和歌山港にて
和歌山港で6月19・20日に撮影した海洋開発研究機構(JAMSTEC)の海洋調査船「かいよう」。JAMSTECの船はこれが初撮影です。
「かいよう」は大陸棚の海洋資源開発推進のために必要な各種の研究開発と調査・実験を行うための高性能専用実験船として建造された船で、当初は海中作業実験船という船種でした。
そのため水深300メートルに於ける潜水作業技術を確立させるべく、飽和潜水によるSDC(水中エレベータ)-DDC(船上減圧室)システムを装備していました。
このシステムはDDCに潜水員12名、SDCに3名を収容可能で、DDCは主室・副室と潜水準備室で構成され、SDCは円筒形・球形のエレベータが各1基搭載されていました。
1985年に着手された「ニューシートピア」計画でSDC-DDCシステムは重要な役割を果たし、1990年に同計画が水深300mでの最終実験を終えた後は海洋調査船として運用されています。

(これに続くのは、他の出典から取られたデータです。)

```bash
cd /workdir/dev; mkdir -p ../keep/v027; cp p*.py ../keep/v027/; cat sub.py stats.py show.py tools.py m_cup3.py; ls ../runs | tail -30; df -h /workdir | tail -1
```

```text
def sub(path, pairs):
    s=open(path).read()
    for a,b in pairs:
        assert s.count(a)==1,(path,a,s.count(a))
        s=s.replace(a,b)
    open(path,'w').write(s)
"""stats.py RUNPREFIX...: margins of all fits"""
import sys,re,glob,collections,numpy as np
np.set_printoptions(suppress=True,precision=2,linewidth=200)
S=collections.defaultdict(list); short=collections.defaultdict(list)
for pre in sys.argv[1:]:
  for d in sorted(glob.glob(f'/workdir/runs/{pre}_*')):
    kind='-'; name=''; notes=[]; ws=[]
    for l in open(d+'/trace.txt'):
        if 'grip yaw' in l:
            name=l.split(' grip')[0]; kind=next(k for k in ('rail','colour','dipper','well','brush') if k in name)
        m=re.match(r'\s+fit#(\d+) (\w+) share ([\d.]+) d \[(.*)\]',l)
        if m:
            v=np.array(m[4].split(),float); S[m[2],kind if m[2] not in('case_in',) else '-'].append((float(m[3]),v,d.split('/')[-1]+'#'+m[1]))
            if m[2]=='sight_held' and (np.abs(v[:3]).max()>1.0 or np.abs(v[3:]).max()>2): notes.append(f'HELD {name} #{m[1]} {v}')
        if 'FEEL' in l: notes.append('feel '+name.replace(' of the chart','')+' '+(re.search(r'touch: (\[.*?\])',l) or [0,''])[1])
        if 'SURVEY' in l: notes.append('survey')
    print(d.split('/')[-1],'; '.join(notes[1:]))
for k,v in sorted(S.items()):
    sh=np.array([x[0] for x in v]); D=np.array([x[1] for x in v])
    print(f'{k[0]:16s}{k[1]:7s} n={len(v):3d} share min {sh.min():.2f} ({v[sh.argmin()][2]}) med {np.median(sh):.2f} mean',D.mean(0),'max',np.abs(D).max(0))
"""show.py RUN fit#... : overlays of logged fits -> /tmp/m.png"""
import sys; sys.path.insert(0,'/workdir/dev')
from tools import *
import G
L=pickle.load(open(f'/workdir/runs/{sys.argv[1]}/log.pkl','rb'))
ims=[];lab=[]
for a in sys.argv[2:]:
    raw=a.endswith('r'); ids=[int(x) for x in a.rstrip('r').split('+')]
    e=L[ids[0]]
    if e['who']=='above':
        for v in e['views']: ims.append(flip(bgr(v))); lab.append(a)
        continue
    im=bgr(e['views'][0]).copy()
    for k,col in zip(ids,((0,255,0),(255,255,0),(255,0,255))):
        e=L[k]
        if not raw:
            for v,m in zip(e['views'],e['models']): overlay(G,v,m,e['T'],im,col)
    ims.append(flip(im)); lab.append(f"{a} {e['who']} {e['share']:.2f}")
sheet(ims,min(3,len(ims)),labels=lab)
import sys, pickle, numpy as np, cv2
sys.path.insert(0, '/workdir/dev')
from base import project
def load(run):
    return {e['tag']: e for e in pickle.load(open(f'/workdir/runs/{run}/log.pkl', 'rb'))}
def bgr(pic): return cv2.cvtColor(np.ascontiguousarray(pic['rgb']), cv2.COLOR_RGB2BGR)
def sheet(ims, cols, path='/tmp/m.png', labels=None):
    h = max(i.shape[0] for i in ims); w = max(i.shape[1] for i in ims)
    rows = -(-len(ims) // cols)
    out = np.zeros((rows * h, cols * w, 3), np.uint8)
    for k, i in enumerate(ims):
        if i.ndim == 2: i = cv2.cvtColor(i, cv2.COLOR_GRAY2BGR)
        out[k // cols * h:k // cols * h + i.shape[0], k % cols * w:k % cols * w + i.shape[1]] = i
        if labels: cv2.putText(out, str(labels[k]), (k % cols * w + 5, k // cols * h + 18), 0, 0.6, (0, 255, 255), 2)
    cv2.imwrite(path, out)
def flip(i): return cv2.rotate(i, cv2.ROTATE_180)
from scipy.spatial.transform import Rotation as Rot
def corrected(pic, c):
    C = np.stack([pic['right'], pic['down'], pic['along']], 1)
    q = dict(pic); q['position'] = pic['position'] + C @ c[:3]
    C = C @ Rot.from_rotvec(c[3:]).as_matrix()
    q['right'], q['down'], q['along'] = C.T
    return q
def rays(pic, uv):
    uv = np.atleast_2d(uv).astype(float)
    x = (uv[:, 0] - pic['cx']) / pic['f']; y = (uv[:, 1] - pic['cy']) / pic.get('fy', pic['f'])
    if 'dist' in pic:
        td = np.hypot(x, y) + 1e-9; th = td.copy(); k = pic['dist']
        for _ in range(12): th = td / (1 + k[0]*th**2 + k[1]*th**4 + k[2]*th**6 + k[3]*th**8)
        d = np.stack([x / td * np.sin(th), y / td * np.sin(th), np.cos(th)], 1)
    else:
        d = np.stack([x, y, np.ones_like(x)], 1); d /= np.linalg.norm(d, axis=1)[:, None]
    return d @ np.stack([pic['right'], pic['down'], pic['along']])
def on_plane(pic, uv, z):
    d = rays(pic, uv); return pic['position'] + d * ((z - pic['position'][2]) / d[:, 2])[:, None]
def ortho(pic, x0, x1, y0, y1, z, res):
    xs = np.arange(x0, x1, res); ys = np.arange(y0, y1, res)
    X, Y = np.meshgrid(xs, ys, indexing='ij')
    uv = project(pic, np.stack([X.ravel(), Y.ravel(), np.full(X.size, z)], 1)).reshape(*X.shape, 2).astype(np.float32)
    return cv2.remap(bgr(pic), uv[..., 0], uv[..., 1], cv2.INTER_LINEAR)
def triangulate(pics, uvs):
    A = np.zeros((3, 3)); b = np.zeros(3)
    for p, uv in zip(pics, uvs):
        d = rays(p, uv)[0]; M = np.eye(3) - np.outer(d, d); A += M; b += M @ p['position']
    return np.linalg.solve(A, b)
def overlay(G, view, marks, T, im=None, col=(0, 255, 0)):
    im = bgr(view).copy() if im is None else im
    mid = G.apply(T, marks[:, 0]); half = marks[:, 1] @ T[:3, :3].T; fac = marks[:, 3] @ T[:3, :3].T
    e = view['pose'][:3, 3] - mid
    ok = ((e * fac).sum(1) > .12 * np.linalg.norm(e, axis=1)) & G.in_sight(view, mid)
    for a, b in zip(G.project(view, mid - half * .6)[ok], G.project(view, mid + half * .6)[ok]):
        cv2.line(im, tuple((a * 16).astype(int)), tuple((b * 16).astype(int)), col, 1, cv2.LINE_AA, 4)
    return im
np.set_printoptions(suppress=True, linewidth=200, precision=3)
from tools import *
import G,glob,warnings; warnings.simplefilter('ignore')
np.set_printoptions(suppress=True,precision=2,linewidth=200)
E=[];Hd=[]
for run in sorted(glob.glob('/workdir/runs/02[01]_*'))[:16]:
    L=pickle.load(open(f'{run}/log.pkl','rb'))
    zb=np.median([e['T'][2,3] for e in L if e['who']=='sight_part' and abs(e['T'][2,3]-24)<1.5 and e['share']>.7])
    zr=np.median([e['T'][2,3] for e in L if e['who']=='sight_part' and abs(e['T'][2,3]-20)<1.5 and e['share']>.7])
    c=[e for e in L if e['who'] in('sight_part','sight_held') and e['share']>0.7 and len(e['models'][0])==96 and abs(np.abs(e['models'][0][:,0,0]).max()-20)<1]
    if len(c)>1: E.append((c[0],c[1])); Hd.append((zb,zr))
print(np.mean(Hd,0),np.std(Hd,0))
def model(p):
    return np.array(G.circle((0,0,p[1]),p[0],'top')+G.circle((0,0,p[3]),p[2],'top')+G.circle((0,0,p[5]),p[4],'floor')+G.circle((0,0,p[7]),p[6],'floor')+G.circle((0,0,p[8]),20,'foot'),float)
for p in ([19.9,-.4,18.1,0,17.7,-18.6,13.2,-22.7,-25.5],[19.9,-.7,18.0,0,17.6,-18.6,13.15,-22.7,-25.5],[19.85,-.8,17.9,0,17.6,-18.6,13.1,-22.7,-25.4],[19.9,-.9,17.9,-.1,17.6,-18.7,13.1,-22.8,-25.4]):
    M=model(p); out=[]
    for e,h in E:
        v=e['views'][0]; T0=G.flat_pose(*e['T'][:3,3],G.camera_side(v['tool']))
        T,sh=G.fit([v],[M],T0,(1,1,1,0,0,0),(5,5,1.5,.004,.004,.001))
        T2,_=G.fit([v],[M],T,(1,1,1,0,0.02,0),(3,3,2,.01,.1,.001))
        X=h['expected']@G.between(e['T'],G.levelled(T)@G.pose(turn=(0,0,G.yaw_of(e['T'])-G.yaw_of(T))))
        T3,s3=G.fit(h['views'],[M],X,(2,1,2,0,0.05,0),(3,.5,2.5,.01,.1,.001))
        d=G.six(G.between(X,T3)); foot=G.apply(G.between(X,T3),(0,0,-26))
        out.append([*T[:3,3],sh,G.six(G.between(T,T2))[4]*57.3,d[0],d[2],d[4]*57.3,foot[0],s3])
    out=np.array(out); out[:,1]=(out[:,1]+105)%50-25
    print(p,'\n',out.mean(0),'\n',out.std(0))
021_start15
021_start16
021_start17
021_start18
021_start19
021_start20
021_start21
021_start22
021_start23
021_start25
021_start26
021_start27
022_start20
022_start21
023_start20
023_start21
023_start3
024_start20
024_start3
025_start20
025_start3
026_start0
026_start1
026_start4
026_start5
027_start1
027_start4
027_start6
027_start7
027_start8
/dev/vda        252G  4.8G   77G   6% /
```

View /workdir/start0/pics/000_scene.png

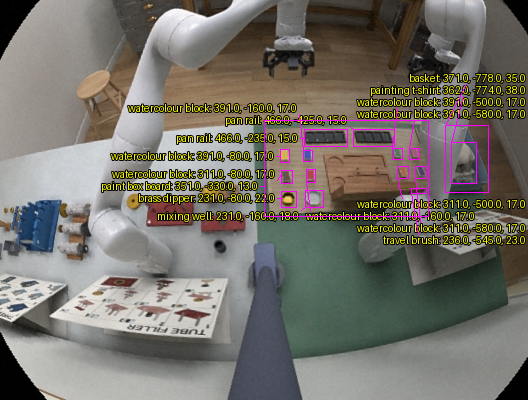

2000年にSDC-DDCシステムを撤去してエアガンの投入・揚収装置を搭載するなど改装が行われました。現在は海底地形調査や海底下の構造探査、無人探査機「ハイパードルフィン」「ディープ・トウ」の運用支援等を行う海洋調査船となっています。
船体は半水没型双胴船型を採用しています。この船型は水面下に魚雷型の没水船体と、水面上の船体を細い足で繋いだ構造となっており、揺れが格段に小さく広い甲板面積を確保できるというメリットがあります。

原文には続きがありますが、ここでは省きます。